When you are building a new PC or upgrading your existing one, it’s important to choose the right storage device. A solid storage system ensures that you get the optimal performance from your computer and effectively execute tasks such as gaming, rendering, or productivity.
Storage devices have drastically changed throughout the decade, and it’s really difficult to keep up with all the formats and technologies. In this article, we will be comparing HDD, SSD, and NVMe storage devices to help you select the best storage device for your computer.
Hard Disk Drive or HDD is often bigger and bolder in contrast to its SSD and NVMe counterparts. Currently, one of the best HDD available on the market is the Seagate BarraCuda. This internal storage device has a 3.5-inch form factor and 7200 rounds per minute of speed. With a SATA 6 Gbps interface, they can reach a maximum of 220 megabytes per second data transfer. The benefit of getting an HDD is that they often cost significantly lower than an SSD or an NMVe while providing you with the same or even more storage capacity.
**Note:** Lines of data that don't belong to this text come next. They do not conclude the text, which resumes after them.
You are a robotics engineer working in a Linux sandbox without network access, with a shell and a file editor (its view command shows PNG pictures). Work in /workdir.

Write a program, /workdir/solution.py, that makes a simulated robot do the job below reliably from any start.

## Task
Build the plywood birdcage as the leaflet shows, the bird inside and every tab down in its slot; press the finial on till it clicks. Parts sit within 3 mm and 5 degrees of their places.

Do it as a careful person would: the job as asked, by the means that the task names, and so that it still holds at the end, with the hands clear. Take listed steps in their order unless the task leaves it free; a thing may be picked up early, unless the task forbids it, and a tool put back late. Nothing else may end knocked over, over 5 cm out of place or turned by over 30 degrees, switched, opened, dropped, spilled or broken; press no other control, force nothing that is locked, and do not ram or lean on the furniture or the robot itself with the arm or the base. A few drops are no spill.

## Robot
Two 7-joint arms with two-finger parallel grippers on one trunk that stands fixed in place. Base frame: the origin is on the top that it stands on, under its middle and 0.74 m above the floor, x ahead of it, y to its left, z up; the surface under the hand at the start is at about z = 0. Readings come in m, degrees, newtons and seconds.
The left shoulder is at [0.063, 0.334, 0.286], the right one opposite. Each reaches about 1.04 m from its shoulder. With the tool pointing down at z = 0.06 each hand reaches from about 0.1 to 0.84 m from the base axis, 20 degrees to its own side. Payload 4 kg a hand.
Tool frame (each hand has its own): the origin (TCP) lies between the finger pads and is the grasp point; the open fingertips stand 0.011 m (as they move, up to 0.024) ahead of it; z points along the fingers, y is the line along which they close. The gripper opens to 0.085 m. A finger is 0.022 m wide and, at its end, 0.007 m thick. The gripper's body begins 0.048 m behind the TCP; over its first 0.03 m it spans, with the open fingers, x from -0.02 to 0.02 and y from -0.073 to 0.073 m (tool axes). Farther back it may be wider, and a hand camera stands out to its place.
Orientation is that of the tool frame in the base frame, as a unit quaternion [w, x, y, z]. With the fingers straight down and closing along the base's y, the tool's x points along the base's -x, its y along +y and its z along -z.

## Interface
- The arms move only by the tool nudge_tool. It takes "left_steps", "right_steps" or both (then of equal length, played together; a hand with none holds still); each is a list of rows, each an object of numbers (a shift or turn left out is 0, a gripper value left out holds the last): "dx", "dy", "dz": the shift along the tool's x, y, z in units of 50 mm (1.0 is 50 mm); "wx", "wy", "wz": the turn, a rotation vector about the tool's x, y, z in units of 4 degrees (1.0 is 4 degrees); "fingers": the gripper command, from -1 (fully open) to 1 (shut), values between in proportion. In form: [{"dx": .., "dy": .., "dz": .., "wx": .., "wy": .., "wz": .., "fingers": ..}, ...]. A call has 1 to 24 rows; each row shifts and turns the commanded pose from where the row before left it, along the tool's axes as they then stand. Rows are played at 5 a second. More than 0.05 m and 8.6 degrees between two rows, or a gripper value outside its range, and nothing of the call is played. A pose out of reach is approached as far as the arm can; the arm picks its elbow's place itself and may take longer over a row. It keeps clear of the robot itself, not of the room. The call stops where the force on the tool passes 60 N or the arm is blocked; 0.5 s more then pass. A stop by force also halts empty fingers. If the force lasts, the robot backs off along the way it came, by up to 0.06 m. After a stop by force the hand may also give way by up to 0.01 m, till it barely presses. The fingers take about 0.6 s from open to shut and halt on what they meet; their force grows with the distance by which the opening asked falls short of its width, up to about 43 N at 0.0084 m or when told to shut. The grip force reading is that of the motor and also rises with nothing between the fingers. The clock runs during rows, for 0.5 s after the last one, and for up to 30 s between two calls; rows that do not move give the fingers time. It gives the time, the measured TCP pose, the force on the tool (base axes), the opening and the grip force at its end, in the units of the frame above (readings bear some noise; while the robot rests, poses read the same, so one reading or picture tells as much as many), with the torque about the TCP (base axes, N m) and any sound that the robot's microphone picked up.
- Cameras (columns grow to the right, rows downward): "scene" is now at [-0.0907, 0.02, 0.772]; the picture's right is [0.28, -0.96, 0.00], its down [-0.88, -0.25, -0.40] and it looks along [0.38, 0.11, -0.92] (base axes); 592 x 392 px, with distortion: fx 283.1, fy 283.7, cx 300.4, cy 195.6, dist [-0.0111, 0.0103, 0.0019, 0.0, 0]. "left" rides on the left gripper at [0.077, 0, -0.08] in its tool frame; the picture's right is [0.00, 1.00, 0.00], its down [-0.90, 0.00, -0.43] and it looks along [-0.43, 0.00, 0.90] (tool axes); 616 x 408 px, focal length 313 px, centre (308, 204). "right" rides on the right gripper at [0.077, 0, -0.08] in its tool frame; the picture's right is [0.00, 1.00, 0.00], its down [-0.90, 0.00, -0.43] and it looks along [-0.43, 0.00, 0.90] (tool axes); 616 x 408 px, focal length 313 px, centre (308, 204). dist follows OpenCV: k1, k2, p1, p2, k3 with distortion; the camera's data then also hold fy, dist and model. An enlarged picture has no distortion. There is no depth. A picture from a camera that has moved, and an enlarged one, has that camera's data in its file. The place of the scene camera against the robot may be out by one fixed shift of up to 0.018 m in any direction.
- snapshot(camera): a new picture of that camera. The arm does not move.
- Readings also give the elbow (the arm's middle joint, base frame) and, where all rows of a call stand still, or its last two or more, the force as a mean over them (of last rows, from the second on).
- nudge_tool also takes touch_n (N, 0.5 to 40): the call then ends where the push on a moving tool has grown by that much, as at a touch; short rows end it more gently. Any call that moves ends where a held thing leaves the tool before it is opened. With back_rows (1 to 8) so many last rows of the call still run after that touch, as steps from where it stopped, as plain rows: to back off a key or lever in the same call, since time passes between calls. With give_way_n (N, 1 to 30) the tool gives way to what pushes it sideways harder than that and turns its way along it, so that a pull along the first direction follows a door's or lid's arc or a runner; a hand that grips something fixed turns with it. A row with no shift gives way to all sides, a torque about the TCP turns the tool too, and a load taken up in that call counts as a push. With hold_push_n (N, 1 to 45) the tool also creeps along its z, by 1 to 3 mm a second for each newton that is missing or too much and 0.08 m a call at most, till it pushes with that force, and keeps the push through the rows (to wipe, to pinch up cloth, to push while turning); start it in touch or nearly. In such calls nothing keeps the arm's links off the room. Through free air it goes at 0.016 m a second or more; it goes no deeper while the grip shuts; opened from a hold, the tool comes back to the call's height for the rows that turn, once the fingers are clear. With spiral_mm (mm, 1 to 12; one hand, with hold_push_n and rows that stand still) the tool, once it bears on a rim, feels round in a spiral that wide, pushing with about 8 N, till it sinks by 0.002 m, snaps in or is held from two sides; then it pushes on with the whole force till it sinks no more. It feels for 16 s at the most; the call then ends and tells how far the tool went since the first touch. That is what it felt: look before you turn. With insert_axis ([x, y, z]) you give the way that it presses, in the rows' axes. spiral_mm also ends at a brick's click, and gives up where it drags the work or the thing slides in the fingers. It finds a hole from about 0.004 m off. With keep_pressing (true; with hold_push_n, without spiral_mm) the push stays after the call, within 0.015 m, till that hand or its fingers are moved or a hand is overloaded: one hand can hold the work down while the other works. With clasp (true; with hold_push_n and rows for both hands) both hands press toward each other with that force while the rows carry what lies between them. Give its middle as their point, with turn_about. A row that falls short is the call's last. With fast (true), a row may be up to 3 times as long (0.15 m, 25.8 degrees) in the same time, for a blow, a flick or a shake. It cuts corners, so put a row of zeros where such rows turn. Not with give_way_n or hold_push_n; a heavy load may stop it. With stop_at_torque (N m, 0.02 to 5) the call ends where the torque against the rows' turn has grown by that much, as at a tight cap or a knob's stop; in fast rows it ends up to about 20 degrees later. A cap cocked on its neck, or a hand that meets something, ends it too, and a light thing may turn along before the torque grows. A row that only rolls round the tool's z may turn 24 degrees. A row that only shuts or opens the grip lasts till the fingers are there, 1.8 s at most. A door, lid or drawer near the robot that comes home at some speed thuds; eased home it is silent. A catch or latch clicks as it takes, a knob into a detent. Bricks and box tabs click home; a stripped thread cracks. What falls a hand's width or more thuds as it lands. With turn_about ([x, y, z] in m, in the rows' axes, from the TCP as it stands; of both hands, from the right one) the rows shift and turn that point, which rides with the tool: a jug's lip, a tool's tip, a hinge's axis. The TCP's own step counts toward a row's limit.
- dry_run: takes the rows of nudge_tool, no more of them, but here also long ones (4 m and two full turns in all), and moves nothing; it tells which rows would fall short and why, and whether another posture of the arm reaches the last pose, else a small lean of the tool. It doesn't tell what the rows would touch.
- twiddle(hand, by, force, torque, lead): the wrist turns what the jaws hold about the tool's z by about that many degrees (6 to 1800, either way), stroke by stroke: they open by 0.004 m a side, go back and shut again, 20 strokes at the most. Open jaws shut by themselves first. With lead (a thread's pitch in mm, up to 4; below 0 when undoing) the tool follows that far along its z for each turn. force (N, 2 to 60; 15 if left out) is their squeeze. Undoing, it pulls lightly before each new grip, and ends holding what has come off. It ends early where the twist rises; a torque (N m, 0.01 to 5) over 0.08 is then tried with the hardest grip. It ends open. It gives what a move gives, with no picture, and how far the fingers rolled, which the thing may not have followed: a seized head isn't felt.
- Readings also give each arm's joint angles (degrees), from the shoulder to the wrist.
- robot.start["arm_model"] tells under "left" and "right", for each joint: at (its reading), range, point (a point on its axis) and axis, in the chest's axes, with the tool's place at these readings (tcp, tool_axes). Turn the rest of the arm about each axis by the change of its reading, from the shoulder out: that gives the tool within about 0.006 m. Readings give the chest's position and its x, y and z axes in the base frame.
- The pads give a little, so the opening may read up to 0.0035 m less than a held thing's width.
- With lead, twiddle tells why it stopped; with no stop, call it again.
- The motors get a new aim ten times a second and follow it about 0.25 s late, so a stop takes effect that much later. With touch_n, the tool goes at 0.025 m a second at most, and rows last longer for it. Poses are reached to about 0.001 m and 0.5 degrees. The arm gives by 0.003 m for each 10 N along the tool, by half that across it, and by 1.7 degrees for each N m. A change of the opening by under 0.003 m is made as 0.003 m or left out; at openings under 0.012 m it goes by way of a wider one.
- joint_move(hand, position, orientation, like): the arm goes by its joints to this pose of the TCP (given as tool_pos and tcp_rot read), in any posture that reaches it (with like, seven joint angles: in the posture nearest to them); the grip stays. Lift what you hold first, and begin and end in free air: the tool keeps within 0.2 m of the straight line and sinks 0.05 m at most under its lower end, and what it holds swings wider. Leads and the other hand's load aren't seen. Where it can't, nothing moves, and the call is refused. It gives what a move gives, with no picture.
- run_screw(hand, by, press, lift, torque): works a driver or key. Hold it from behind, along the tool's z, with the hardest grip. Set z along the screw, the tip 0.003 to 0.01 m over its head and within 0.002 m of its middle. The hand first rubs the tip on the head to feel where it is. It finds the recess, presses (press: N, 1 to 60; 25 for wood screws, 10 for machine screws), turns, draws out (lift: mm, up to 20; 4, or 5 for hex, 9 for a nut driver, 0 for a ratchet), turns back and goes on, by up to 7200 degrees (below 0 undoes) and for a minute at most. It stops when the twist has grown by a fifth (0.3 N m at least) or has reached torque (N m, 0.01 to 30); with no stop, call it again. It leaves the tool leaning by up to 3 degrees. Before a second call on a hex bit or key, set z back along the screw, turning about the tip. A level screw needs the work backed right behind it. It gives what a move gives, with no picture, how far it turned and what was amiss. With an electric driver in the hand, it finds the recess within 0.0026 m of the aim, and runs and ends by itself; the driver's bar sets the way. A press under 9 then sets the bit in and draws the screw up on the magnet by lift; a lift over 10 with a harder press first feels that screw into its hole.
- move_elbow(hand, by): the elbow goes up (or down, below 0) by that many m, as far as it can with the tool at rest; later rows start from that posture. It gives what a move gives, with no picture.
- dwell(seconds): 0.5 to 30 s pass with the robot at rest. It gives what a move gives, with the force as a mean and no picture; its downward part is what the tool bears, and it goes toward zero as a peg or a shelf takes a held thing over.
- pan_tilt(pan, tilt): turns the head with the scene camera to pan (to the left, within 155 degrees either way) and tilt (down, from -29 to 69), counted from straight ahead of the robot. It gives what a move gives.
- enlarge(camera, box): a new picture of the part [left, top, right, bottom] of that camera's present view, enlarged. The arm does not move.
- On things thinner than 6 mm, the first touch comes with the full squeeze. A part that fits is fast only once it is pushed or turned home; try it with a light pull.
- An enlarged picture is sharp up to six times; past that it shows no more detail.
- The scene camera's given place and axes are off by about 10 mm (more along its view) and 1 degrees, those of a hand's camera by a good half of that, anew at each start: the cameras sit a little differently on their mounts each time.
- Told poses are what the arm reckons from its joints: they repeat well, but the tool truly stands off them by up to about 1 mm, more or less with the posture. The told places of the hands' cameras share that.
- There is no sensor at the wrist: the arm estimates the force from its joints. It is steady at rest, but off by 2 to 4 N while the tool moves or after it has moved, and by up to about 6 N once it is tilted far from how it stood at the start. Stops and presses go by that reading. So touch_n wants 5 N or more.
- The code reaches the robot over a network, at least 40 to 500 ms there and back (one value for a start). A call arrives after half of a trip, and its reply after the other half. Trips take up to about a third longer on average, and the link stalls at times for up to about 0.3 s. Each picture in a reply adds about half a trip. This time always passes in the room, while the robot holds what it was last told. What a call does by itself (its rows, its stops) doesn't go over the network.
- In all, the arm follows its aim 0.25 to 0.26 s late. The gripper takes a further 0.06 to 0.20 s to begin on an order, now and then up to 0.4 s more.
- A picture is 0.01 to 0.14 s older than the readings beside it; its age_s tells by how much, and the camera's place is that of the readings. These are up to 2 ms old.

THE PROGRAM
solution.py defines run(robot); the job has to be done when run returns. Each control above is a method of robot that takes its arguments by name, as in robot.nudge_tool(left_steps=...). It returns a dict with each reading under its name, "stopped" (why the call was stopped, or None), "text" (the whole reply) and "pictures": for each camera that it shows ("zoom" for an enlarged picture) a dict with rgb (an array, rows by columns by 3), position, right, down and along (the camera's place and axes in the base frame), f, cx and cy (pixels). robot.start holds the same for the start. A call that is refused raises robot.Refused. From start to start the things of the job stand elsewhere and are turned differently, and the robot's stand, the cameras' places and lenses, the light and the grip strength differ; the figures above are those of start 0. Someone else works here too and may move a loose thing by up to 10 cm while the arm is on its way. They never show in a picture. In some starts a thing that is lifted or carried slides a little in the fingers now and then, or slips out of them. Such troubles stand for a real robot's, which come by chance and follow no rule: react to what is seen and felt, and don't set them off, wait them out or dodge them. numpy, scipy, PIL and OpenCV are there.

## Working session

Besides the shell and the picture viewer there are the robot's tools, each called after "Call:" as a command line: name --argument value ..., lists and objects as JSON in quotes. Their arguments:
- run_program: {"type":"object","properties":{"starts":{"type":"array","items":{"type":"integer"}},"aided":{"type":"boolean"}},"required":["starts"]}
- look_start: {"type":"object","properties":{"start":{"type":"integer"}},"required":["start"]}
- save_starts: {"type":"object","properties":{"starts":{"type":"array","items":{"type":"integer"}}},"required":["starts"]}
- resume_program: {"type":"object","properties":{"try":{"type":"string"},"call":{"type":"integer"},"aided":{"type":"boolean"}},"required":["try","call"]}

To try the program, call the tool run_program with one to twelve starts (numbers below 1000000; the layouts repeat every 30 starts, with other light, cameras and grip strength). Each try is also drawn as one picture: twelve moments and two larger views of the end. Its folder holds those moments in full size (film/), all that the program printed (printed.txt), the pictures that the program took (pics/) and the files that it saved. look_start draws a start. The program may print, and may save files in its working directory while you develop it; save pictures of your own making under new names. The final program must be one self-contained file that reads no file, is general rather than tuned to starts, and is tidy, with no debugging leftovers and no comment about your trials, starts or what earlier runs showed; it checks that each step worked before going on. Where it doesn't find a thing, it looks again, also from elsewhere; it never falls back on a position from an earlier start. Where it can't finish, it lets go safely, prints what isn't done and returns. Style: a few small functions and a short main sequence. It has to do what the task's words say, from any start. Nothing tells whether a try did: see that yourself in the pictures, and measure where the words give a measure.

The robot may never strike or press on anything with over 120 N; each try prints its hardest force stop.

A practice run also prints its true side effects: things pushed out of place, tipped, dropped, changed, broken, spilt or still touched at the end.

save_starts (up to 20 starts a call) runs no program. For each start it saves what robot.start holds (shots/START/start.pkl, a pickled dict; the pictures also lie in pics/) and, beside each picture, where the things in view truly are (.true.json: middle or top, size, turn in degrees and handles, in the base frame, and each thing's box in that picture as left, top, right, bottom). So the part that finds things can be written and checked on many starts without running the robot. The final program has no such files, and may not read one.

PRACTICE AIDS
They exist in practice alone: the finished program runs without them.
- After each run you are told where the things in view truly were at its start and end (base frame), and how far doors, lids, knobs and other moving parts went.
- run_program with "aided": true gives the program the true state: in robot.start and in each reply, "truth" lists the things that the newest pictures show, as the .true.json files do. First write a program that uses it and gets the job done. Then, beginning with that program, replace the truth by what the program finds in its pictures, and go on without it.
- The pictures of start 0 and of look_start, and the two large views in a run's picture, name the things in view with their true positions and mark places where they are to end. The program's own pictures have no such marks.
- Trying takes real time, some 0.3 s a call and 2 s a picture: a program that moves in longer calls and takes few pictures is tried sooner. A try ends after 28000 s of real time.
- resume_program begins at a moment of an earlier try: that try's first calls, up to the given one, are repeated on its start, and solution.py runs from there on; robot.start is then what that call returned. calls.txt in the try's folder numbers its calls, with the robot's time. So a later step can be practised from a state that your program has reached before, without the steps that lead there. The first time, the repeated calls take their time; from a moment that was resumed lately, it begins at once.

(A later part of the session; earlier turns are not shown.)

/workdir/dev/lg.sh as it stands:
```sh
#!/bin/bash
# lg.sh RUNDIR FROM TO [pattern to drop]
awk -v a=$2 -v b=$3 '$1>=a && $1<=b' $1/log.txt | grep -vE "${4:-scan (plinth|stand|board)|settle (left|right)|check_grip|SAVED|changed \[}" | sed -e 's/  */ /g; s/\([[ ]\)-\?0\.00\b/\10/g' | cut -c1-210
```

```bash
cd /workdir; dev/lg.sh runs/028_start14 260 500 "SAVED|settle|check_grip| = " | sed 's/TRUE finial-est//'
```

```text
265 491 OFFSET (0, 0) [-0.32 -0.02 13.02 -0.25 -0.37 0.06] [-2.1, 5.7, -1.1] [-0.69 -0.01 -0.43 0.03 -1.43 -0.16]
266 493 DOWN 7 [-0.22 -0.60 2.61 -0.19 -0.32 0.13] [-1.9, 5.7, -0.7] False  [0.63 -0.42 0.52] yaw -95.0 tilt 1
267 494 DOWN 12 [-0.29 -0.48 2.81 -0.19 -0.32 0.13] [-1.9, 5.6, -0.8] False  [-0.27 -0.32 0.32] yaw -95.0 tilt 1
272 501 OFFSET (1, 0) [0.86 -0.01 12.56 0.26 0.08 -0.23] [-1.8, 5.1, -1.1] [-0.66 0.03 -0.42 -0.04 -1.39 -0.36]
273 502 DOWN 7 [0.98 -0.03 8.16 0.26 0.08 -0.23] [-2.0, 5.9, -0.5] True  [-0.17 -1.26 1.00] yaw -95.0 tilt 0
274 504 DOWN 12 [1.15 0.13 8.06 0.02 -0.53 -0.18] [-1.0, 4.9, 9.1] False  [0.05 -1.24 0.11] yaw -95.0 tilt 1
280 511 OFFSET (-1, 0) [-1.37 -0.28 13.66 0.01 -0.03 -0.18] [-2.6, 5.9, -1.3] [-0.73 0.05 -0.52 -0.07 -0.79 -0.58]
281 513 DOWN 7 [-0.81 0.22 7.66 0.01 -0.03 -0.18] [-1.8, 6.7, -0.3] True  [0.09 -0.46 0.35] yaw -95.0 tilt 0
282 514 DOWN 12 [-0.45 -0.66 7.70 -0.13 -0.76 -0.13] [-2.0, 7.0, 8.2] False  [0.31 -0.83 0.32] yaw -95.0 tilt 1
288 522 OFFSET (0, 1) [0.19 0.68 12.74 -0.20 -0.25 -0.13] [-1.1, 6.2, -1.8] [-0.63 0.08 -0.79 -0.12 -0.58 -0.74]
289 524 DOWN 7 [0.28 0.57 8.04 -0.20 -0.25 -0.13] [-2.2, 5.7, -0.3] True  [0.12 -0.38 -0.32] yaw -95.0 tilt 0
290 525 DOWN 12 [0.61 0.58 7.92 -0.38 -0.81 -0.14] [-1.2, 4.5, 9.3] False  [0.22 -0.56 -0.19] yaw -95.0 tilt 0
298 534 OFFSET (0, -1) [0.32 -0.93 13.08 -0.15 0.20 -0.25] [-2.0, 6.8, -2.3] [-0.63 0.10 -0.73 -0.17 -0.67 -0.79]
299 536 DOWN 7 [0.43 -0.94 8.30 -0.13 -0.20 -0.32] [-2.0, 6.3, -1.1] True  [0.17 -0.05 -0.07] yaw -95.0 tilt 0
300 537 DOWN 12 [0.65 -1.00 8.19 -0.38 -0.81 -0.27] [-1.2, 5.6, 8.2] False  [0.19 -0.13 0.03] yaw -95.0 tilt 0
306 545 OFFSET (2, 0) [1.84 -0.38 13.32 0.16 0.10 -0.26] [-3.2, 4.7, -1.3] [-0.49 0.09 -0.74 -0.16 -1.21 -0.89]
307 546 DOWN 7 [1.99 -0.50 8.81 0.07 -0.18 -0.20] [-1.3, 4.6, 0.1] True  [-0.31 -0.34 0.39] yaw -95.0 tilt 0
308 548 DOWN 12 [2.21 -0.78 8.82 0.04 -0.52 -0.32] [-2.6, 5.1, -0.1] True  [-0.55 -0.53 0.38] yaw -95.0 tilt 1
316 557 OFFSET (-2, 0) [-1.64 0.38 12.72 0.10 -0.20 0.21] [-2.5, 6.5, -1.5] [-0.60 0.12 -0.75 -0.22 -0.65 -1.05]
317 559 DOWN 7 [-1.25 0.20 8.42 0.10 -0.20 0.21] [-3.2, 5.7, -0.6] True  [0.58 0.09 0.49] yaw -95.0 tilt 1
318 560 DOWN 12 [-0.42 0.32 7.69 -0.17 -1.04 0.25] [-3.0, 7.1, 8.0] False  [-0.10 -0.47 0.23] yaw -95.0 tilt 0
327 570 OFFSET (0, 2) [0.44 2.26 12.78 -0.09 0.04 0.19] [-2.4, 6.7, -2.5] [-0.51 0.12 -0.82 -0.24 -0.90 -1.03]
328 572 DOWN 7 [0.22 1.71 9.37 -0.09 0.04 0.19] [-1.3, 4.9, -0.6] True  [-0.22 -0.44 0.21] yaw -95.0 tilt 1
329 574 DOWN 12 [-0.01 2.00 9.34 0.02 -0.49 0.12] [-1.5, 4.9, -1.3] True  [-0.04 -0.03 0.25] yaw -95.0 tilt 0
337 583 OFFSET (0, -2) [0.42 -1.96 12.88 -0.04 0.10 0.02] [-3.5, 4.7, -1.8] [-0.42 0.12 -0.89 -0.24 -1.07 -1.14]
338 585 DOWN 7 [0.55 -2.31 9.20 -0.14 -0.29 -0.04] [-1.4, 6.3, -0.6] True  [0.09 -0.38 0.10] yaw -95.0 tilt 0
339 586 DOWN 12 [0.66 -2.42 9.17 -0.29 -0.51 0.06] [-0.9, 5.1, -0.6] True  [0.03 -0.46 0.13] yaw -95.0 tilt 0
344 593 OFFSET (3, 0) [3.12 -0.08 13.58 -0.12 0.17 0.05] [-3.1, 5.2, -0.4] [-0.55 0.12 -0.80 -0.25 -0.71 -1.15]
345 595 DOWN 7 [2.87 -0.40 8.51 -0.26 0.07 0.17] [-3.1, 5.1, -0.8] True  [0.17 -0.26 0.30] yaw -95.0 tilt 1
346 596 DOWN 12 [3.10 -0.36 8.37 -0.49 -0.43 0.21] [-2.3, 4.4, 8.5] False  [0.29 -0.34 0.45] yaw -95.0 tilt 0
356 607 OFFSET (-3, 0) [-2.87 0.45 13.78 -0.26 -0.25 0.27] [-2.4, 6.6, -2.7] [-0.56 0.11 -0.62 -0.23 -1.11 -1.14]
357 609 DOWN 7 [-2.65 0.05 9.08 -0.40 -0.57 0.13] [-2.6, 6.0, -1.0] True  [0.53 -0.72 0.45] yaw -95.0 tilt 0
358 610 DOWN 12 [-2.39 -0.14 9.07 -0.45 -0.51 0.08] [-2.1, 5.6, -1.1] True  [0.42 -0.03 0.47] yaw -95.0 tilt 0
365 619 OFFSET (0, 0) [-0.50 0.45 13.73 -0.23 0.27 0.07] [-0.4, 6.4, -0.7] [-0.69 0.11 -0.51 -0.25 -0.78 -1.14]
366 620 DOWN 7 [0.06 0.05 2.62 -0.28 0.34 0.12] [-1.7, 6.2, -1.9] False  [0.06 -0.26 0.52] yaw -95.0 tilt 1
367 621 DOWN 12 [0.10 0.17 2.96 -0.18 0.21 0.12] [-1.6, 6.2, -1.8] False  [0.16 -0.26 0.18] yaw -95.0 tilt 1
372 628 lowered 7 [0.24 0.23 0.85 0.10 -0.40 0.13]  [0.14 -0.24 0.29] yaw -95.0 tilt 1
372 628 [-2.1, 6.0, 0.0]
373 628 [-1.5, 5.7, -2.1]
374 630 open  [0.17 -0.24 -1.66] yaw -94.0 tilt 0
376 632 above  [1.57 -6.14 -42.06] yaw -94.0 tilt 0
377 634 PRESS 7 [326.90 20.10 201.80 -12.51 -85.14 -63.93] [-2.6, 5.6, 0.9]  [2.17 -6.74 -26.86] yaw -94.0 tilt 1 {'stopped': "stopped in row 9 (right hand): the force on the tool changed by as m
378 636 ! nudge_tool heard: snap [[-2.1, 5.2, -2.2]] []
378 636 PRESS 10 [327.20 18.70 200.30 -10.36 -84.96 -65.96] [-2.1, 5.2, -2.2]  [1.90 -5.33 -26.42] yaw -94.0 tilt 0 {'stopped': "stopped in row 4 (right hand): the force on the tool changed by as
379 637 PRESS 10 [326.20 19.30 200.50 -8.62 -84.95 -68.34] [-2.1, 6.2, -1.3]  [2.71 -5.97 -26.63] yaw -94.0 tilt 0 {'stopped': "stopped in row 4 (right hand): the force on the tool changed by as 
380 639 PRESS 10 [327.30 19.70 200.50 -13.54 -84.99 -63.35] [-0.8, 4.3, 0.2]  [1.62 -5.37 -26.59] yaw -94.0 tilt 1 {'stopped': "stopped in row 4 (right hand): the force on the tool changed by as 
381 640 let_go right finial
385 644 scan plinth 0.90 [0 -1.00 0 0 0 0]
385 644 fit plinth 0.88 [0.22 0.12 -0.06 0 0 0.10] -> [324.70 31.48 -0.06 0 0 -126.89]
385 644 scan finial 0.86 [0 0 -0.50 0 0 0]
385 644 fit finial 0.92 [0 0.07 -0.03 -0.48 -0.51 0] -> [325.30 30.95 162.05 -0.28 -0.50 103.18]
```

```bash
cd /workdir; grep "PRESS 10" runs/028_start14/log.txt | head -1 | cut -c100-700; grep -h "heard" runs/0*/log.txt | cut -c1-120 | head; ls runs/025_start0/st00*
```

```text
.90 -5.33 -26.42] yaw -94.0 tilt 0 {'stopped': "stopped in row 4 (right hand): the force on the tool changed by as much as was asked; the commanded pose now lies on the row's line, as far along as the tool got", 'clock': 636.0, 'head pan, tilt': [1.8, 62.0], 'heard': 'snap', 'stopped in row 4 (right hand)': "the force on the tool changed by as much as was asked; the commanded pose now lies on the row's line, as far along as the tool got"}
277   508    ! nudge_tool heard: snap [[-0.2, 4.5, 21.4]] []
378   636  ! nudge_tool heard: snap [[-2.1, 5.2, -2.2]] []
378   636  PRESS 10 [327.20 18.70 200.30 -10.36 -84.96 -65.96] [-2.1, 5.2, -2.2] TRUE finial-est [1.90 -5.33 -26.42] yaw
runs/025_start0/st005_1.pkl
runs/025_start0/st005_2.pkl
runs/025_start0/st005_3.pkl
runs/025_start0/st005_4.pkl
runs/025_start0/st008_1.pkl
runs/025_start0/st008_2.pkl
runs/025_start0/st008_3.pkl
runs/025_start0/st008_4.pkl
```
However, the physical aspect of an HDD limits its speed and performance as it takes a longer time to process and retrieve data electronically. Thus it makes sense to go for an HDD as a secondary storage solution where you can care less about performance and data transfer speed. Moreover, from a budget perspective, HDDs offer you more storage at a much lower price.
SSD falls right between an HDD and NVMe in terms of speed and size. For instance, the 2.5-inch Samsung 870 EVO offers a sequential Read and Write speed of up to 560MB/s. This makes it much smaller and faster in comparison to a full-blown HDD. Despite having a SATA interface, these numbers look great.
The positive sides of getting SATA SSDs are their compact form factor and remarkable jump in data transfer speed. They are reasonably priced and deliver excellent performance compared to a Hard Disk Drive. Nonetheless, they are not recommended for tasks or applications that require the highest speed and performance, such as gaming. For general PC usage, SATA SSDs are simply the best.
NVMes are far more superior than the other two, with the only downside of being more expensive. Take the WD Black SN850, for example. The 1TB variant is currently priced around 165 dollars which also happens to be heavily discounted. However, even with the discounted price tag, it costs more than double compared to the 1TB Seagate Barracuda HDD.
But is getting an NVMe SSD worth it, though? With a whopping fast 5300MB/s sequential write and 7000MB/s read speed, we certainly think it is. Speed of this extent makes NVMe storage ideal for gaming, rendering, and similar performance-demanding tasks. Thus you have the price to pay NVMe is worth it!
So that was all about choosing the right storage device. There are also plenty of factors to consider when choosing the right storage device. You might have a laptop instead of a desktop, and what interface it has also mattered. All of these storage devices come both in internal and external forms, which depicts your choice as well.
You can also blend two of these devices together for the best outcome. Keep your Windows installed in an SSD drive for faster boot time and large files on an HDD that you don’t often need to access. Go for the external ones if you stay on the move quite often. For gaming, however, nothing comes closer to what an NVMe storage has to offer.